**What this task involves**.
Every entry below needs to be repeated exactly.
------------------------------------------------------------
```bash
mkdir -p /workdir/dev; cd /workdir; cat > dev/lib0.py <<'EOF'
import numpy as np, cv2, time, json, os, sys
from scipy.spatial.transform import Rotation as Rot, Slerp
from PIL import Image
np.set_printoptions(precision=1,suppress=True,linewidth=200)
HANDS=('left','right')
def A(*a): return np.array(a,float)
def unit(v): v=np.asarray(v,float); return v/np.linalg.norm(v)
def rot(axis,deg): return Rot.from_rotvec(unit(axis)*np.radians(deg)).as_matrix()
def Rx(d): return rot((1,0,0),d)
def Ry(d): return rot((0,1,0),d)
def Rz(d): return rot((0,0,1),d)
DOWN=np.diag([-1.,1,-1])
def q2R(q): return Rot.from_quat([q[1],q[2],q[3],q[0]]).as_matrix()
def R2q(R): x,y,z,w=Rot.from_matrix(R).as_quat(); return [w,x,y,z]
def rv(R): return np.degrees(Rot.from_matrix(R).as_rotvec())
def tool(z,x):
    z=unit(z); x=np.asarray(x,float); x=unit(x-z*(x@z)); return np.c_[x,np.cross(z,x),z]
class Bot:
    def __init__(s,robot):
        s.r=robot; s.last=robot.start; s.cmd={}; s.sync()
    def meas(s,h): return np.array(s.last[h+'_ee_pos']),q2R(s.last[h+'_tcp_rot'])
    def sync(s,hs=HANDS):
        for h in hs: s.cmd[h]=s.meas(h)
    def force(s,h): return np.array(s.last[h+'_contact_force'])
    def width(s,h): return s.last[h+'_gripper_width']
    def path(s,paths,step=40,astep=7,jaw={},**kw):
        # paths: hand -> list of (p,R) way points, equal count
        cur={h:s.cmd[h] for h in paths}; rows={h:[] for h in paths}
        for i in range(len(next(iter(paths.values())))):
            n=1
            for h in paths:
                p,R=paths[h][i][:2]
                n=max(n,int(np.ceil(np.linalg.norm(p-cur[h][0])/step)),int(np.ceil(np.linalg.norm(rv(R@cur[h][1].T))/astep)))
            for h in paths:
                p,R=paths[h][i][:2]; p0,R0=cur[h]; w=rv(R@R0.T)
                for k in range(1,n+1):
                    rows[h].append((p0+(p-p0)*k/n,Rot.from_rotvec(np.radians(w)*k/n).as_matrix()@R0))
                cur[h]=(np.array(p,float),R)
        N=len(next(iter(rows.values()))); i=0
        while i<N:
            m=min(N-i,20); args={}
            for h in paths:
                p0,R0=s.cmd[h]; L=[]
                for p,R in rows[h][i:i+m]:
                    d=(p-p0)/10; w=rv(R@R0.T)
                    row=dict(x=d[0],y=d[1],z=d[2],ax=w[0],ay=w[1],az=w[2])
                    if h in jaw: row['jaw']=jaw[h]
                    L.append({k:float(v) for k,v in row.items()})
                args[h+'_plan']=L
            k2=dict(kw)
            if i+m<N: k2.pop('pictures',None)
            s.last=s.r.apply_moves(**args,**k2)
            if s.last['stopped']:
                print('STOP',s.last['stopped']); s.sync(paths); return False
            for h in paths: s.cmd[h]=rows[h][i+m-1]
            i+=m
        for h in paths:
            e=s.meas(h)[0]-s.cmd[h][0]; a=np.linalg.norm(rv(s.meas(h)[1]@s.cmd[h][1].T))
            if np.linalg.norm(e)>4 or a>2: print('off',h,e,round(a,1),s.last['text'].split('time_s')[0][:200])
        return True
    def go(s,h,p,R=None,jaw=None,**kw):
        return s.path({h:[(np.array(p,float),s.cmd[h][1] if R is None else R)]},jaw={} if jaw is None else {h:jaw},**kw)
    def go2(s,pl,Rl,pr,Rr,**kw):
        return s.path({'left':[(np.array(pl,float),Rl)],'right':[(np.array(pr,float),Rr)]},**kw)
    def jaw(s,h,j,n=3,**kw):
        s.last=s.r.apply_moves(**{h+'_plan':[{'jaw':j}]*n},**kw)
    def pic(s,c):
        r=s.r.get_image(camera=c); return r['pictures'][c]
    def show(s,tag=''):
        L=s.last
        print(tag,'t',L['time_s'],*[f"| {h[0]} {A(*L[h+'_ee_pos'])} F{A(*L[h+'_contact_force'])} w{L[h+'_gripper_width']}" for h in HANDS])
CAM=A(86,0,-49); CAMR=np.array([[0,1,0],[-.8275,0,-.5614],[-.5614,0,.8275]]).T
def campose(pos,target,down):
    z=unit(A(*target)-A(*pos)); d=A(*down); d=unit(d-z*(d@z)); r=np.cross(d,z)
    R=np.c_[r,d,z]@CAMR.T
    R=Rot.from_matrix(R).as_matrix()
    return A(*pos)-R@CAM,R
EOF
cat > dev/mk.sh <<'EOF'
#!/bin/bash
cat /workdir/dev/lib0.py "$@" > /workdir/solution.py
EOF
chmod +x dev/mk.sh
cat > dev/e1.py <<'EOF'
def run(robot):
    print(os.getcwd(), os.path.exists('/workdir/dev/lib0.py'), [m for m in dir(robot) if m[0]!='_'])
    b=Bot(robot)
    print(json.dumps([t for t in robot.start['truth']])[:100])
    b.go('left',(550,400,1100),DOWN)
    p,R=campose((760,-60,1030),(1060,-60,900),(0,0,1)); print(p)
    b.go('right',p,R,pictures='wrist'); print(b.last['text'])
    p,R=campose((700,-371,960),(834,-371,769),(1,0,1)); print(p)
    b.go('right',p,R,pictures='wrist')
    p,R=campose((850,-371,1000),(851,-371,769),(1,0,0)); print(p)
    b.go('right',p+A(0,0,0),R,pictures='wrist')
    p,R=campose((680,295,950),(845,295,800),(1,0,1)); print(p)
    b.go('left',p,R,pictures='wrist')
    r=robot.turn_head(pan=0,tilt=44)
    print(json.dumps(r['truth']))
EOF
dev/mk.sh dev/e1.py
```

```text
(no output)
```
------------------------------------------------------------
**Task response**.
```bash
mkdir -p /workdir/dev; cd /workdir; cat > dev/lib0.py <<'EOF'
import numpy as np, cv2, time, json, os, sys
from scipy.spatial.transform import Rotation as Rot, Slerp
from PIL import Image
np.set_printoptions(precision=1,suppress=True,linewidth=200)
HANDS=('left','right')
def A(*a): return np.array(a,float)
def unit(v): v=np.asarray(v,float); return v/np.linalg.norm(v)
def rot(axis,deg): return Rot.from_rotvec(unit(axis)*np.radians(deg)).as_matrix()
def Rx(d): return rot((1,0,0),d)
def Ry(d): return rot((0,1,0),d)
def Rz(d): return rot((0,0,1),d)
DOWN=np.diag([-1.,1,-1])
def q2R(q): return Rot.from_quat([q[1],q[2],q[3],q[0]]).as_matrix()
def R2q(R): x,y,z,w=Rot.from_matrix(R).as_quat(); return [w,x,y,z]
def rv(R): return np.degrees(Rot.from_matrix(R).as_rotvec())
def tool(z,x):
    z=unit(z); x=np.asarray(x,float); x=unit(x-z*(x@z)); return np.c_[x,np.cross(z,x),z]
class Bot:
    def __init__(s,robot):
        s.r=robot; s.last=robot.start; s.cmd={}; s.sync()
    def meas(s,h): return np.array(s.last[h+'_ee_pos']),q2R(s.last[h+'_tcp_rot'])
    def sync(s,hs=HANDS):
        for h in hs: s.cmd[h]=s.meas(h)
    def force(s,h): return np.array(s.last[h+'_contact_force'])
    def width(s,h): return s.last[h+'_gripper_width']
    def path(s,paths,step=40,astep=7,jaw={},**kw):
        # paths: hand -> list of (p,R) way points, equal count
        cur={h:s.cmd[h] for h in paths}; rows={h:[] for h in paths}
        for i in range(len(next(iter(paths.values())))):
            n=1
            for h in paths:
                p,R=paths[h][i][:2]
                n=max(n,int(np.ceil(np.linalg.norm(p-cur[h][0])/step)),int(np.ceil(np.linalg.norm(rv(R@cur[h][1].T))/astep)))
            for h in paths:
                p,R=paths[h][i][:2]; p0,R0=cur[h]; w=rv(R@R0.T)
                for k in range(1,n+1):
                    rows[h].append((p0+(p-p0)*k/n,Rot.from_rotvec(np.radians(w)*k/n).as_matrix()@R0))
                cur[h]=(np.array(p,float),R)
        N=len(next(iter(rows.values()))); i=0
        while i<N:
            m=min(N-i,20); args={}
            for h in paths:
                p0,R0=s.cmd[h]; L=[]
                for p,R in rows[h][i:i+m]:
                    d=(p-p0)/10; w=rv(R@R0.T)
                    row=dict(x=d[0],y=d[1],z=d[2],ax=w[0],ay=w[1],az=w[2])
                    if h in jaw: row['jaw']=jaw[h]
                    L.append({k:float(v) for k,v in row.items()})
                args[h+'_plan']=L
            k2=dict(kw)
            if i+m<N: k2.pop('pictures',None)
            s.last=s.r.apply_moves(**args,**k2)
            if s.last['stopped']:
                print('STOP',s.last['stopped']); s.sync(paths); return False
            for h in paths: s.cmd[h]=rows[h][i+m-1]
            i+=m
        for h in paths:
            e=s.meas(h)[0]-s.cmd[h][0]; a=np.linalg.norm(rv(s.meas(h)[1]@s.cmd[h][1].T))
            if np.linalg.norm(e)>4 or a>2: print('off',h,e,round(a,1),s.last['text'].split('time_s')[0][:200])
        return True
    def go(s,h,p,R=None,jaw=None,**kw):
        return s.path({h:[(np.array(p,float),s.cmd[h][1] if R is None else R)]},jaw={} if jaw is None else {h:jaw},**kw)
    def go2(s,pl,Rl,pr,Rr,**kw):
        return s.path({'left':[(np.array(pl,float),Rl)],'right':[(np.array(pr,float),Rr)]},**kw)
    def jaw(s,h,j,n=3,**kw):
        s.last=s.r.apply_moves(**{h+'_plan':[{'jaw':j}]*n},**kw)
    def pic(s,c):
        r=s.r.get_image(camera=c); return r['pictures'][c]
    def show(s,tag=''):
        L=s.last
        print(tag,'t',L['time_s'],*[f"| {h[0]} {A(*L[h+'_ee_pos'])} F{A(*L[h+'_contact_force'])} w{L[h+'_gripper_width']}" for h in HANDS])
CAM=A(86,0,-49); CAMR=np.array([[0,1,0],[-.8275,0,-.5614],[-.5614,0,.8275]]).T
def campose(pos,target,down):
    z=unit(A(*target)-A(*pos)); d=A(*down); d=unit(d-z*(d@z)); r=np.cross(d,z)
    R=np.c_[r,d,z]@CAMR.T
    R=Rot.from_matrix(R).as_matrix()
    return A(*pos)-R@CAM,R
EOF
cat > dev/mk.sh <<'EOF'
#!/bin/bash
cat /workdir/dev/lib0.py "$@" > /workdir/solution.py
EOF
chmod +x dev/mk.sh
cat > dev/e1.py <<'EOF'
def run(robot):
    print(os.getcwd(), os.path.exists('/workdir/dev/lib0.py'), [m for m in dir(robot) if m[0]!='_'])
    b=Bot(robot)
    print(json.dumps([t for t in robot.start['truth']])[:100])
    b.go('left',(550,400,1100),DOWN)
    p,R=campose((760,-60,1030),(1060,-60,900),(0,0,1)); print(p)
    b.go('right',p,R,pictures='wrist'); print(b.last['text'])
    p,R=campose((700,-371,960),(834,-371,769),(1,0,1)); print(p)
    b.go('right',p,R,pictures='wrist')
    p,R=campose((850,-371,1000),(851,-371,769),(1,0,0)); print(p)
    b.go('right',p+A(0,0,0),R,pictures='wrist')
    p,R=campose((680,295,950),(845,295,800),(1,0,1)); print(p)
    b.go('left',p,R,pictures='wrist')
    r=robot.turn_head(pan=0,tilt=44)
    print(json.dumps(r['truth']))
EOF
dev/mk.sh dev/e1.py
```

```text
(no output)
```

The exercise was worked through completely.